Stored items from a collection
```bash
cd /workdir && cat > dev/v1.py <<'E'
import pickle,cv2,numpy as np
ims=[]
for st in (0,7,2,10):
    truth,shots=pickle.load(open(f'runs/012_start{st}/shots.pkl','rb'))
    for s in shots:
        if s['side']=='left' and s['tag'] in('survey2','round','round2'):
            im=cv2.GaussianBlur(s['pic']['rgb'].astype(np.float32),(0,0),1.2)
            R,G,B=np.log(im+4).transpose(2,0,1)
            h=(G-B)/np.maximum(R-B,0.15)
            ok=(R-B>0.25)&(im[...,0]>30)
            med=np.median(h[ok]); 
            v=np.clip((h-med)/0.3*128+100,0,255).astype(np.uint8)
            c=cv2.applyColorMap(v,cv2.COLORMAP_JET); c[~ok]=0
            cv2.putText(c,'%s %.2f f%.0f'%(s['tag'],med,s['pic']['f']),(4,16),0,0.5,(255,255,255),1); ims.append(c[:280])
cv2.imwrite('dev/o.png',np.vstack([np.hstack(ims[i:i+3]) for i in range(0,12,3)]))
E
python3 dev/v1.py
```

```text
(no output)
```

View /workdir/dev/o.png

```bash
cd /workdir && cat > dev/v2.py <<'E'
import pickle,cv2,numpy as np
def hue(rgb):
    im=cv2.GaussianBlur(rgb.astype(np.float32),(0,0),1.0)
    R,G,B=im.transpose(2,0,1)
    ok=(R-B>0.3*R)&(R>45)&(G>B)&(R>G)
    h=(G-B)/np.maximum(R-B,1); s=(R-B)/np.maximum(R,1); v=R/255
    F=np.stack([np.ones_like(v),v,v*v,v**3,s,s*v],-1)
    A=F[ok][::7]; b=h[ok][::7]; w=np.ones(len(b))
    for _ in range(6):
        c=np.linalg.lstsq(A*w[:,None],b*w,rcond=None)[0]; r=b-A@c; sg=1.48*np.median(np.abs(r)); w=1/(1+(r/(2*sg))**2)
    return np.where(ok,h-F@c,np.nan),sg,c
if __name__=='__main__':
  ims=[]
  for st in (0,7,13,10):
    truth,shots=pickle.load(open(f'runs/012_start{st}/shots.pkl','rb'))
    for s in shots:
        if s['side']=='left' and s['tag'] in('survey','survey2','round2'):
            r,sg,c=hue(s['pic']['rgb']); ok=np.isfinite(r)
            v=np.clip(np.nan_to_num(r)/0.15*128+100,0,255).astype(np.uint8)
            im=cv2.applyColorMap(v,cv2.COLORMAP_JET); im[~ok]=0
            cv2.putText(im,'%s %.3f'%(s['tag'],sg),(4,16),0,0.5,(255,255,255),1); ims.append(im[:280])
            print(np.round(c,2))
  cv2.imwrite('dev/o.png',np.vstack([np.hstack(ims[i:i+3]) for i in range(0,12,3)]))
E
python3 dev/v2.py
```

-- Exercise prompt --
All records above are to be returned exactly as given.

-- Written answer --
```bash
cd /workdir && cat > dev/v1.py <<'E'
import pickle,cv2,numpy as np
ims=[]
for st in (0,7,2,10):
    truth,shots=pickle.load(open(f'runs/012_start{st}/shots.pkl','rb'))
    for s in shots:
        if s['side']=='left' and s['tag'] in('survey2','round','round2'):
            im=cv2.GaussianBlur(s['pic']['rgb'].astype(np.float32),(0,0),1.2)
            R,G,B=np.log(im+4).transpose(2,0,1)
            h=(G-B)/np.maximum(R-B,0.15)
            ok=(R-B>0.25)&(im[...,0]>30)
            med=np.median(h[ok]); 
            v=np.clip((h-med)/0.3*128+100,0,255).astype(np.uint8)
            c=cv2.applyColorMap(v,cv2.COLORMAP_JET); c[~ok]=0
            cv2.putText(c,'%s %.2f f%.0f'%(s['tag'],med,s['pic']['f']),(4,16),0,0.5,(255,255,255),1); ims.append(c[:280])
cv2.imwrite('dev/o.png',np.vstack([np.hstack(ims[i:i+3]) for i in range(0,12,3)]))
E
python3 dev/v1.py
```

```text
(no output)
```

View /workdir/dev/o.png

```bash
cd /workdir && cat > dev/v2.py <<'E'
import pickle,cv2,numpy as np
def hue(rgb):
    im=cv2.GaussianBlur(rgb.astype(np.float32),(0,0),1.0)
    R,G,B=im.transpose(2,0,1)
    ok=(R-B>0.3*R)&(R>45)&(G>B)&(R>G)
    h=(G-B)/np.maximum(R-B,1); s=(R-B)/np.maximum(R,1); v=R/255
    F=np.stack([np.ones_like(v),v,v*v,v**3,s,s*v],-1)
    A=F[ok][::7]; b=h[ok][::7]; w=np.ones(len(b))
    for _ in range(6):
        c=np.linalg.lstsq(A*w[:,None],b*w,rcond=None)[0]; r=b-A@c; sg=1.48*np.median(np.abs(r)); w=1/(1+(r/(2*sg))**2)
    return np.where(ok,h-F@c,np.nan),sg,c
if __name__=='__main__':
  ims=[]
  for st in (0,7,13,10):
    truth,shots=pickle.load(open(f'runs/012_start{st}/shots.pkl','rb'))
    for s in shots:
        if s['side']=='left' and s['tag'] in('survey','survey2','round2'):
            r,sg,c=hue(s['pic']['rgb']); ok=np.isfinite(r)
            v=np.clip(np.nan_to_num(r)/0.15*128+100,0,255).astype(np.uint8)
            im=cv2.applyColorMap(v,cv2.COLORMAP_JET); im[~ok]=0
            cv2.putText(im,'%s %.3f'%(s['tag'],sg),(4,16),0,0.5,(255,255,255),1); ims.append(im[:280])
            print(np.round(c,2))
  cv2.imwrite('dev/o.png',np.vstack([np.hstack(ims[i:i+3]) for i in range(0,12,3)]))
E
python3 dev/v2.py
```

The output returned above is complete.